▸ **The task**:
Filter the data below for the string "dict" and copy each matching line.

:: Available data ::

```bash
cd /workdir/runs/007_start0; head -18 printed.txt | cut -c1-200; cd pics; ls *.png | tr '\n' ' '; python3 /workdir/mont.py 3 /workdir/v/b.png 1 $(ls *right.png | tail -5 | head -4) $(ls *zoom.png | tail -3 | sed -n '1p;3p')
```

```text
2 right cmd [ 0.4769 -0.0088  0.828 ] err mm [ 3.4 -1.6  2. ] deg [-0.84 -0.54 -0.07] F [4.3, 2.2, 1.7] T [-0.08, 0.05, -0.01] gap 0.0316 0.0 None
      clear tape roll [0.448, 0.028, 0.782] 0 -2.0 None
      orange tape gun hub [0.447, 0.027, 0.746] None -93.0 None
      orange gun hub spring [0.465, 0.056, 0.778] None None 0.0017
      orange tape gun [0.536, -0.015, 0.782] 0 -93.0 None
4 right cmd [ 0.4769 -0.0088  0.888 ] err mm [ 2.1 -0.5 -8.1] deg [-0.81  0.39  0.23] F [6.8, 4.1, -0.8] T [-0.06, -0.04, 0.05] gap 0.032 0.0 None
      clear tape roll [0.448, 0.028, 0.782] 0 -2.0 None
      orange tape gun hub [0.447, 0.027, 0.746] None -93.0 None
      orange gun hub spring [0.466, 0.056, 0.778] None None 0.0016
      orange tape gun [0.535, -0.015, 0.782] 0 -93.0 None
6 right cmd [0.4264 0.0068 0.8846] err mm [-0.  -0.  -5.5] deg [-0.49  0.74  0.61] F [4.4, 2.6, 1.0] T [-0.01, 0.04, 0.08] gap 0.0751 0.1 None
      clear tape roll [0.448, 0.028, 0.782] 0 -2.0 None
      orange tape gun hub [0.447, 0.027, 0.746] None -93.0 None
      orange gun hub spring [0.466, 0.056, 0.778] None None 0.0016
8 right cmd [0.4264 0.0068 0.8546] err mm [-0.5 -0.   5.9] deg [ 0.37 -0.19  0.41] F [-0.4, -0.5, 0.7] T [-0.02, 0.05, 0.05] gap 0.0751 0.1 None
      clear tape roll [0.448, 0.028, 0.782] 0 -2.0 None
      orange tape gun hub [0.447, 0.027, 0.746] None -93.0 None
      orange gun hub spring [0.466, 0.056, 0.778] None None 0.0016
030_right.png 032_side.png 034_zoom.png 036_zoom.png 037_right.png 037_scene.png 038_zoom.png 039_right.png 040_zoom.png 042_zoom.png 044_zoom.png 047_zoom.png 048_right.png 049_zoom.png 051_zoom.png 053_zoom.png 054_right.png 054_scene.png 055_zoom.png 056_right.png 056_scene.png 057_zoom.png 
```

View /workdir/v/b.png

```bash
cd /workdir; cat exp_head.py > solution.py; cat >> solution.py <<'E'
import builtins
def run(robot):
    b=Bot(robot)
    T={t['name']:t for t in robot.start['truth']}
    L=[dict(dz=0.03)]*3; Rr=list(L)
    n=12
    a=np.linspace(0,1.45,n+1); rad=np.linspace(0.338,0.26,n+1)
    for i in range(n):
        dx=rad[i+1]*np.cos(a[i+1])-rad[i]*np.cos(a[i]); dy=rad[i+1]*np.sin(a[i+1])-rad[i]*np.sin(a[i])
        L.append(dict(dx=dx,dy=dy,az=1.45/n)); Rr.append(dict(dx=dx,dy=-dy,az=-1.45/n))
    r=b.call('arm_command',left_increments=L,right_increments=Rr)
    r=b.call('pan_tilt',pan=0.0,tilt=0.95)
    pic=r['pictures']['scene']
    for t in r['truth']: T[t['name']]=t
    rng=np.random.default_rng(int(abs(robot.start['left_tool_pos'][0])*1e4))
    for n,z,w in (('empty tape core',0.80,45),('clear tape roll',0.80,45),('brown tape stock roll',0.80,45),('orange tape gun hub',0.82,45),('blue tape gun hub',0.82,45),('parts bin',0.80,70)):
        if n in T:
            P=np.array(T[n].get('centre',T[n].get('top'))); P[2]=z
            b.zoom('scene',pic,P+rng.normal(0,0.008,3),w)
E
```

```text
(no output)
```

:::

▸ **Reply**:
    L=[dict(dz=0.03)]*3; Rr=list(L)
        L.append(dict(dx=dx,dy=dy,az=1.45/n)); Rr.append(dict(dx=dx,dy=-dy,az=-1.45/n))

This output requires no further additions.